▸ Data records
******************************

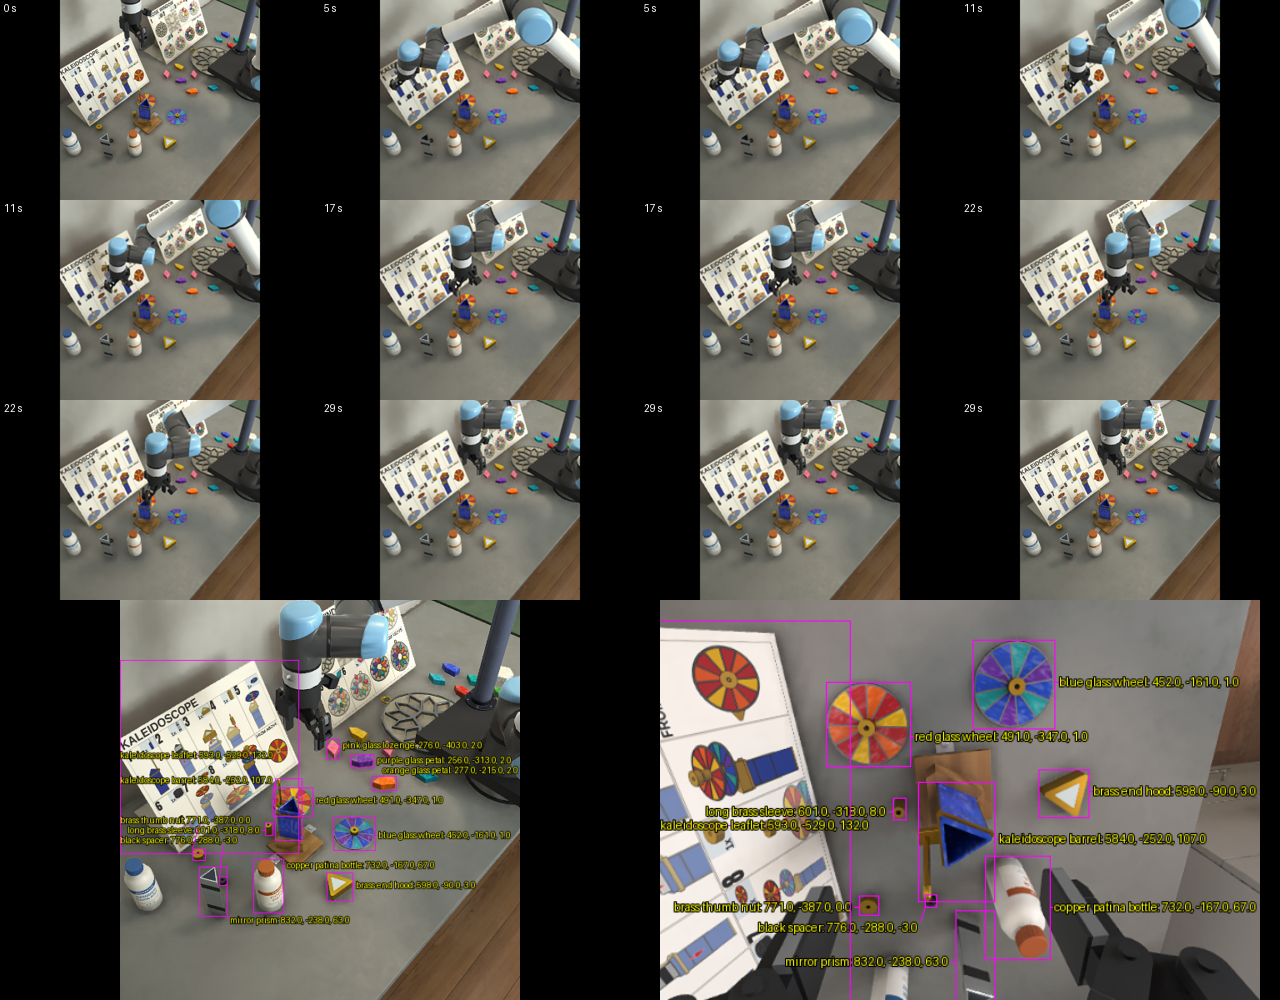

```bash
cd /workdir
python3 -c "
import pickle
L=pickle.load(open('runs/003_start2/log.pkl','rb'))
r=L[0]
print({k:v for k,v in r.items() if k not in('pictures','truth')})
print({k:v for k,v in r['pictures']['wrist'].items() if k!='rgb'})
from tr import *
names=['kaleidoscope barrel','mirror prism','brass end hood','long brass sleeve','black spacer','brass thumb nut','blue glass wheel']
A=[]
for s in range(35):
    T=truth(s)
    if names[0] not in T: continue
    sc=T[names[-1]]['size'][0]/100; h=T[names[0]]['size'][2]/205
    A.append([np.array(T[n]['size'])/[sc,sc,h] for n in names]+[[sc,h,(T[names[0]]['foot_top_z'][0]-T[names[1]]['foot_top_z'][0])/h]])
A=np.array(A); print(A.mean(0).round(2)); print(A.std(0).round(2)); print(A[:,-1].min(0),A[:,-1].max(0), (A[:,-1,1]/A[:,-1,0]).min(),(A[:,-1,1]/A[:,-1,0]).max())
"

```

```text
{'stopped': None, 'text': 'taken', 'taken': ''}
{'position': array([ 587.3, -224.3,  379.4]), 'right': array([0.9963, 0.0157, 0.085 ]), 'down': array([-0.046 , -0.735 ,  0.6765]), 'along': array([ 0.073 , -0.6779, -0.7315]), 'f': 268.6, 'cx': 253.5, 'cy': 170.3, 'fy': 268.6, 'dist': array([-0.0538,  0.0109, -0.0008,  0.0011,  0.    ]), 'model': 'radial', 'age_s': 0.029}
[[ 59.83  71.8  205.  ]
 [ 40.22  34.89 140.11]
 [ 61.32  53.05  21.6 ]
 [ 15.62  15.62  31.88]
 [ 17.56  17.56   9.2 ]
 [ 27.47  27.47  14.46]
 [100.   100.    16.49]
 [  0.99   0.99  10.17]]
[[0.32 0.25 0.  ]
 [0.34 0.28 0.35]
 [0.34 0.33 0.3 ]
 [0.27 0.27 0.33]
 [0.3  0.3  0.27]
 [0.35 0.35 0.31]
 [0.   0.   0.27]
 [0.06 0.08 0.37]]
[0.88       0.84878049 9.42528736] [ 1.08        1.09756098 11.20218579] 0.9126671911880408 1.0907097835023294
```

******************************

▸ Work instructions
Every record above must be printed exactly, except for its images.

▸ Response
```bash
cd /workdir
python3 -c "
import pickle
L=pickle.load(open('runs/003_start2/log.pkl','rb'))
r=L[0]
print({k:v for k,v in r.items() if k not in('pictures','truth')})
print({k:v for k,v in r['pictures']['wrist'].items() if k!='rgb'})
from tr import *
names=['kaleidoscope barrel','mirror prism','brass end hood','long brass sleeve','black spacer','brass thumb nut','blue glass wheel']
A=[]
for s in range(35):
    T=truth(s)
    if names[0] not in T: continue
    sc=T[names[-1]]['size'][0]/100; h=T[names[0]]['size'][2]/205
    A.append([np.array(T[n]['size'])/[sc,sc,h] for n in names]+[[sc,h,(T[names[0]]['foot_top_z'][0]-T[names[1]]['foot_top_z'][0])/h]])
A=np.array(A); print(A.mean(0).round(2)); print(A.std(0).round(2)); print(A[:,-1].min(0),A[:,-1].max(0), (A[:,-1,1]/A[:,-1,0]).min(),(A[:,-1,1]/A[:,-1,0]).max())
"

```

```text
{'stopped': None, 'text': 'taken', 'taken': ''}
{'position': array([ 587.3, -224.3,  379.4]), 'right': array([0.9963, 0.0157, 0.085 ]), 'down': array([-0.046 , -0.735 ,  0.6765]), 'along': array([ 0.073 , -0.6779, -0.7315]), 'f': 268.6, 'cx': 253.5, 'cy': 170.3, 'fy': 268.6, 'dist': array([-0.0538,  0.0109, -0.0008,  0.0011,  0.    ]), 'model': 'radial', 'age_s': 0.029}
[[ 59.83  71.8  205.  ]
 [ 40.22  34.89 140.11]
 [ 61.32  53.05  21.6 ]
 [ 15.62  15.62  31.88]
 [ 17.56  17.56   9.2 ]
 [ 27.47  27.47  14.46]
 [100.   100.    16.49]
 [  0.99   0.99  10.17]]
[[0.32 0.25 0.  ]
 [0.34 0.28 0.35]
 [0.34 0.33 0.3 ]
 [0.27 0.27 0.33]
 [0.3  0.3  0.27]
 [0.35 0.35 0.31]
 [0.   0.   0.27]
 [0.06 0.08 0.37]]
[0.88       0.84878049 9.42528736] [ 1.08        1.09756098 11.20218579] 0.9126671911880408 1.0907097835023294
```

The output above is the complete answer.